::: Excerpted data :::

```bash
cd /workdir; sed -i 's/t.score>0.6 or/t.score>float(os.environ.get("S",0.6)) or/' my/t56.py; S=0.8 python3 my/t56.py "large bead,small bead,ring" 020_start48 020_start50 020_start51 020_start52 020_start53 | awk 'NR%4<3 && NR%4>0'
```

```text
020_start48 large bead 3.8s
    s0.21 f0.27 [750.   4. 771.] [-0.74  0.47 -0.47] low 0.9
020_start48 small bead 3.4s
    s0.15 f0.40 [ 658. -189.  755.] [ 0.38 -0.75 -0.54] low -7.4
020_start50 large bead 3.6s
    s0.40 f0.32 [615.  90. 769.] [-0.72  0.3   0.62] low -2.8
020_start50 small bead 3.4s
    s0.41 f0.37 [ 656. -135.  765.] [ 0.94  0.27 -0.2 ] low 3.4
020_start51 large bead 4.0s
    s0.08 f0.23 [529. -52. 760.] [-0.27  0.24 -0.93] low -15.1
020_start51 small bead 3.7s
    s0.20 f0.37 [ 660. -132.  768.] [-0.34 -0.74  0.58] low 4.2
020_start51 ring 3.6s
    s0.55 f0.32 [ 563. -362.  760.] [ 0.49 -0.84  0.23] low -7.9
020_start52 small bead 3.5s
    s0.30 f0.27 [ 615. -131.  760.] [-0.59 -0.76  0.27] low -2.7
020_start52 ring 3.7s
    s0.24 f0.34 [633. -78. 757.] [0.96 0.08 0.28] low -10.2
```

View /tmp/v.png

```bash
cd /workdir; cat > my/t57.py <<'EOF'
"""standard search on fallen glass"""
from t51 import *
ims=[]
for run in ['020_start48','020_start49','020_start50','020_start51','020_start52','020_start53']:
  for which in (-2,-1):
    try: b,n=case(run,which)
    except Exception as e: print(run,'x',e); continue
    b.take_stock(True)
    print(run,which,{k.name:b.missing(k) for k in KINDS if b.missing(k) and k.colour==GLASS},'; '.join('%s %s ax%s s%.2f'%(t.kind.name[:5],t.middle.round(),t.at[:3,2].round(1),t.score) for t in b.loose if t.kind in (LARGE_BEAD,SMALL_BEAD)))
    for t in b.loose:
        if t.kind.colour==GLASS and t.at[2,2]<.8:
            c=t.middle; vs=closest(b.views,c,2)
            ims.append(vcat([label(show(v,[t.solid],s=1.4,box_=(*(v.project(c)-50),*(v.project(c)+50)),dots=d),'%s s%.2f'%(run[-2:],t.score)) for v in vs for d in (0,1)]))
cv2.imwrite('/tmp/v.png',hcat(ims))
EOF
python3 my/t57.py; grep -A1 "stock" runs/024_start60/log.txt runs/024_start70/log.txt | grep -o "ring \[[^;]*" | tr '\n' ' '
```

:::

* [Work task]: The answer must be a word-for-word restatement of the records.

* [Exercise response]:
```bash
cd /workdir; sed -i 's/t.score>0.6 or/t.score>float(os.environ.get("S",0.6)) or/' my/t56.py; S=0.8 python3 my/t56.py "large bead,small bead,ring" 020_start48 020_start50 020_start51 020_start52 020_start53 | awk 'NR%4<3 && NR%4>0'
```

```text
020_start48 large bead 3.8s
    s0.21 f0.27 [750.   4. 771.] [-0.74  0.47 -0.47] low 0.9
020_start48 small bead 3.4s
    s0.15 f0.40 [ 658. -189.  755.] [ 0.38 -0.75 -0.54] low -7.4
020_start50 large bead 3.6s
    s0.40 f0.32 [615.  90. 769.] [-0.72  0.3   0.62] low -2.8
020_start50 small bead 3.4s
    s0.41 f0.37 [ 656. -135.  765.] [ 0.94  0.27 -0.2 ] low 3.4
020_start51 large bead 4.0s
    s0.08 f0.23 [529. -52. 760.] [-0.27  0.24 -0.93] low -15.1
020_start51 small bead 3.7s
    s0.20 f0.37 [ 660. -132.  768.] [-0.34 -0.74  0.58] low 4.2
020_start51 ring 3.6s
    s0.55 f0.32 [ 563. -362.  760.] [ 0.49 -0.84  0.23] low -7.9
020_start52 small bead 3.5s
    s0.30 f0.27 [ 615. -131.  760.] [-0.59 -0.76  0.27] low -2.7
020_start52 ring 3.7s
    s0.24 f0.34 [633. -78. 757.] [0.96 0.08 0.28] low -10.2
```

View /tmp/v.png

```bash
cd /workdir; cat > my/t57.py <<'EOF'
"""standard search on fallen glass"""
from t51 import *
ims=[]
for run in ['020_start48','020_start49','020_start50','020_start51','020_start52','020_start53']:
  for which in (-2,-1):
    try: b,n=case(run,which)
    except Exception as e: print(run,'x',e); continue
    b.take_stock(True)
    print(run,which,{k.name:b.missing(k) for k in KINDS if b.missing(k) and k.colour==GLASS},'; '.join('%s %s ax%s s%.2f'%(t.kind.name[:5],t.middle.round(),t.at[:3,2].round(1),t.score) for t in b.loose if t.kind in (LARGE_BEAD,SMALL_BEAD)))
    for t in b.loose:
        if t.kind.colour==GLASS and t.at[2,2]<.8:
            c=t.middle; vs=closest(b.views,c,2)
            ims.append(vcat([label(show(v,[t.solid],s=1.4,box_=(*(v.project(c)-50),*(v.project(c)+50)),dots=d),'%s s%.2f'%(run[-2:],t.score)) for v in vs for d in (0,1)]))
cv2.imwrite('/tmp/v.png',hcat(ims))
EOF
python3 my/t57.py; grep -A1 "stock" runs/024_start60/log.txt runs/024_start70/log.txt | grep -o "ring \[[^;]*" | tr '\n' ' '
```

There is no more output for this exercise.